Rebecca Fifield to speak at WCG’s Feb. 7 meeting

Rebecca Fifield to speak at WCG’s Feb. 7 meeting

The Gang’s All Here, Now What? Current Challenges for Collection Care

Presented by Rebecca Fifield, Collections Manager for the Department of the Arts of Africa, Oceania, and the Americas at the Metropolitan Museum of Art. RSVP required.

Exterior view of 1310 G St. NW, Washington, DC
Meeting Venue at The George Washington University

Meeting logistics

Museum Studies Program, The George Washington University, 1310 G St. NW, Suite 690, Washington, DC 20005 (View on map)
Metro: Metro Center (Red, Blue, and Orange lines)

RSVP REQUIRED before 4 pm on February 6, 2013: wcg@washingtonconservationguild.org

5:30 p.m. – 6:30 p.m. reception
6:30 p.m. – 7:30 p.m. presentation
NOTE: Attendees must arrive before 6:00 p.m. when building doors are locked! Sign in with Security Guard at front desk, take elevator to Floor 6

This event is free to WCG members
$5 for guests and non-members

Abstract

Collection care covers the range of activities that preserves the intellectual and physical value of collections over time. During the 1980s and 1990s, conservators who believed that targeting the agents of deterioration to prevent collection damage championed the message of preventive conservation.  Preventing damage to collections would reduce the need for interventive treatment. Training for collection care practitioners and administrators was developed. Granting agencies became interested in surveys and risk assessments. Preventive conservation, as a term and concept, appeared more frequently at conferences.

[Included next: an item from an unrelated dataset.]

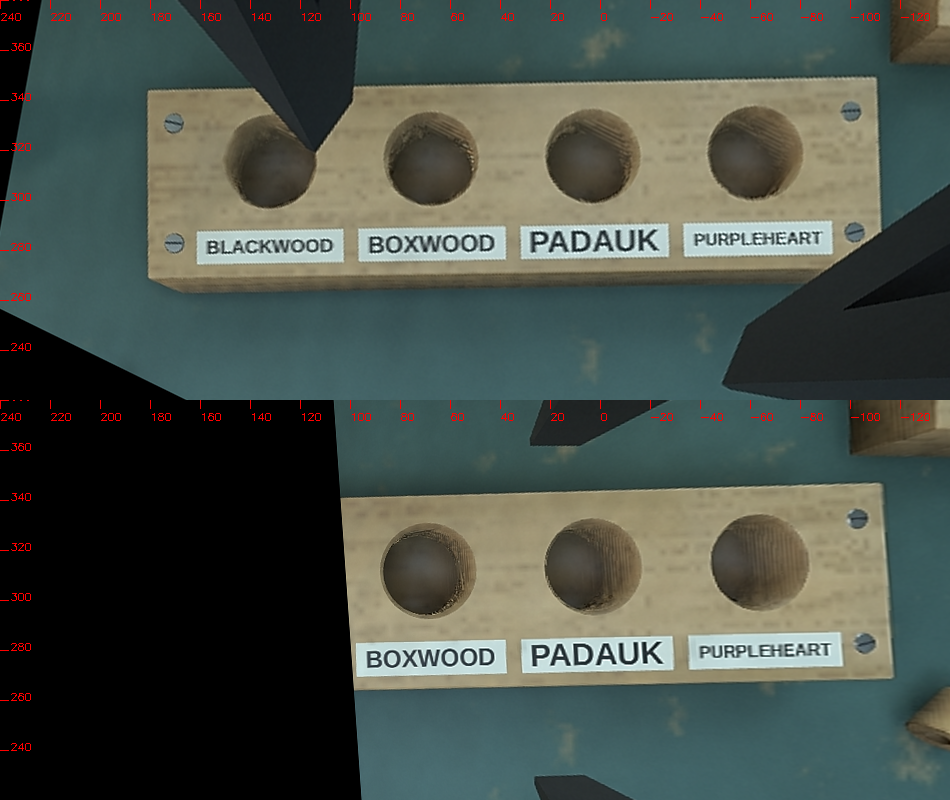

Twenty-five years later, museums are still hesitant to institutionalize a preventive approach to managing collections. Collection care professionals have difficulty finding permanent positions. They experience a lack of mentoring, professional development, and advancement opportunities, leading to high turnover and burnout. Interventive treatment that meets current exhibition needs remains the primary focus for many conservation functions within museums. Museum collection care positions and institutional systems that center on a preventive approach remain scarce.

Ms. Fifield will discuss the current challenges to advancing collection care practice. She will explore the obstacles to establishing collection care systems within institutions as well as the ways that conservators, collection managers, and allied positions have been working together to strengthen the message of collection care, including the creation of the American Institute for Conservation’s Collection Care Network.

This session is of interest to collection care professionals, conservators, administrators, cultural heritage professionals, and others interested in collections management and preventive conservation.

Photo of a person against a geometric background.
Presented by Rebecca Fifield.

Speaker Bio

Rebecca Fifield is Collections Manager for the Department of the Arts of Africa, Oceania, and the Americas at the Metropolitan Museum of Art. Ms. Fifield was a recipient of an NEH Collections Care Administrator Training Program fellowship at The George Washington University, where she received an M.A. in Museum Studies in 1999. She is a 1996 graduate of Mary Baldwin College in Staunton, Virginia. Ms. Fifield is currently the Chair of Alliance for Response NYC, Vice Chair of the American Institute for Conservation’s Collection Care Network, and author of The Still Room blog.